The topic of book bans and gender identity have been among the key issues in this year’s election and prompted a student group to make a rare endorsement.

ORCHARD PARK, N.Y. — For the past six months, Orchard Park sophomore Luke Lippitt has been asking his classmates to contemplate a series of questions.

“What do you want to see in a school board member? And what do you want to see in the school and the administration? How do they want to listen to us?” Lippitt said.

With the school board election set to take place Tuesday and residents poised to cast their votes to fill three open seats, some students are making their voices heard and taking rare action in endorsing candidates.

Lippitt is the co-founder of Students Protecting Education, a non-profit that promotes and advocates for equitable learning and change in the community on the values of diversity, equity, and inclusion.  

The group decided to endorse three of the six candidates running — the incumbent Jennifer Rogers, Ed Draves, and Steve Comeau.

“We sat down, and we really thought what candidates support us?
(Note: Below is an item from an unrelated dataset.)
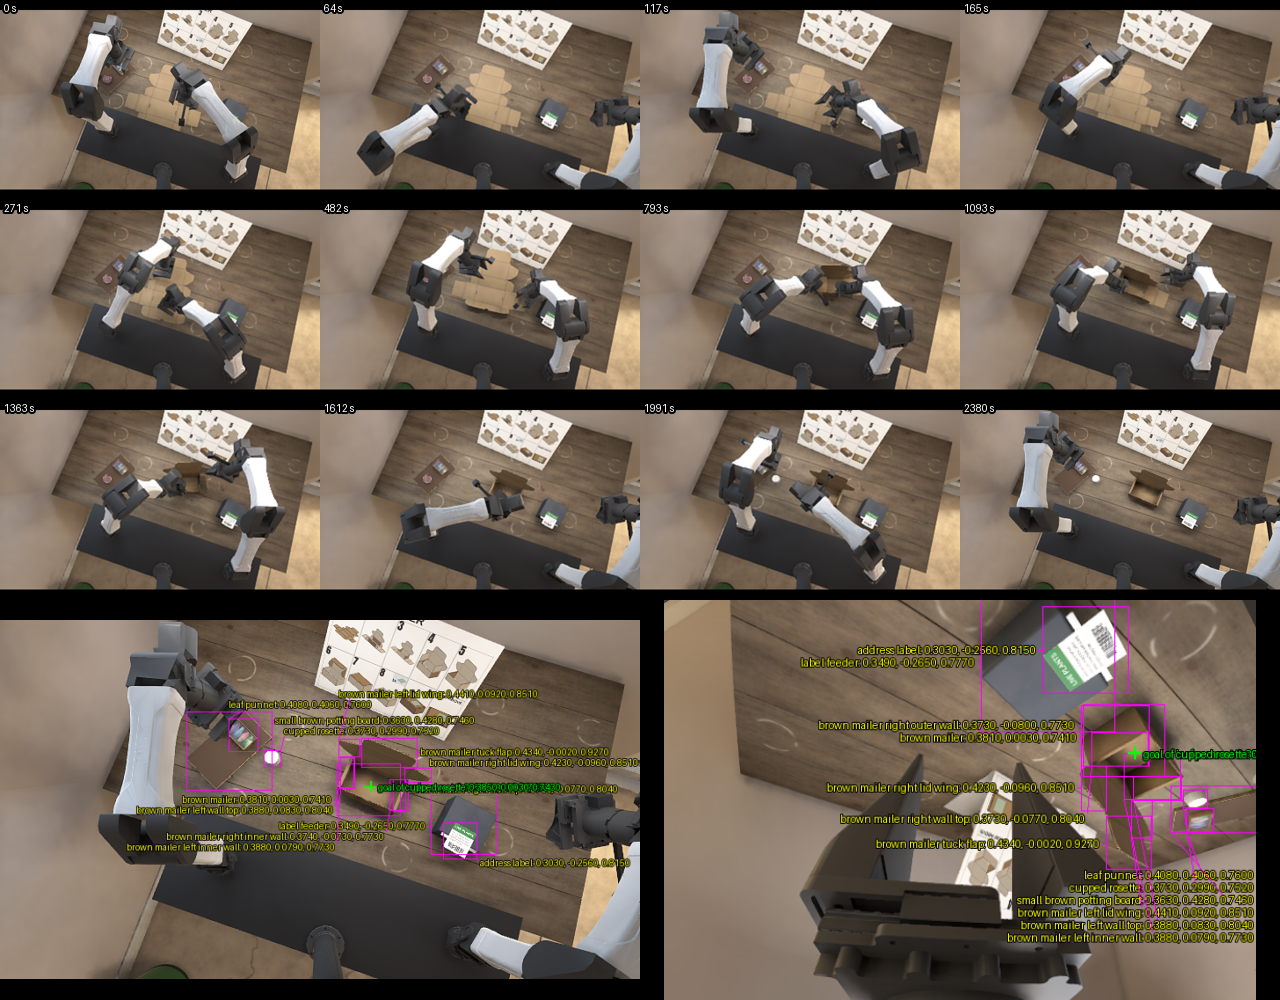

What candidates support the values that we see important as students?” Lippitt said.

The action began at a school board meeting in October when Lippitt spoke out against the proposed banning of certain books and pushback on the district’s new gender identity policy that allows students to use the name, pronouns, and restroom that they identify with. 

Lippitt and Students Protecting Education believe three of the candidates — Steve Barlette, Katherine Ibarra, and Bobby Wellington — were among those that supported book bans and opposed the new policy.

“The three candidates that we didn't endorse have not shown that they support those values,” he said.

Barlette told 2 On Your Side in a statement that he and the other two candidates did not ask for a book ban and that “students may have misinterpreted our comments to be against the LGBTQ community. That couldn’t be further from the truth.”

Adding: “We had questions about graphical sexual pictures in a book, which happened to be of homosexual sex nature. However, we would have had the same questions if it was of a heterosexual sex nature. We have plenty of vocal student support and we commend all of the Orchard Park students for standing up for what they believe in.”

Voting begins tomorrow at 7 a.m. and will continue until 9 p.m.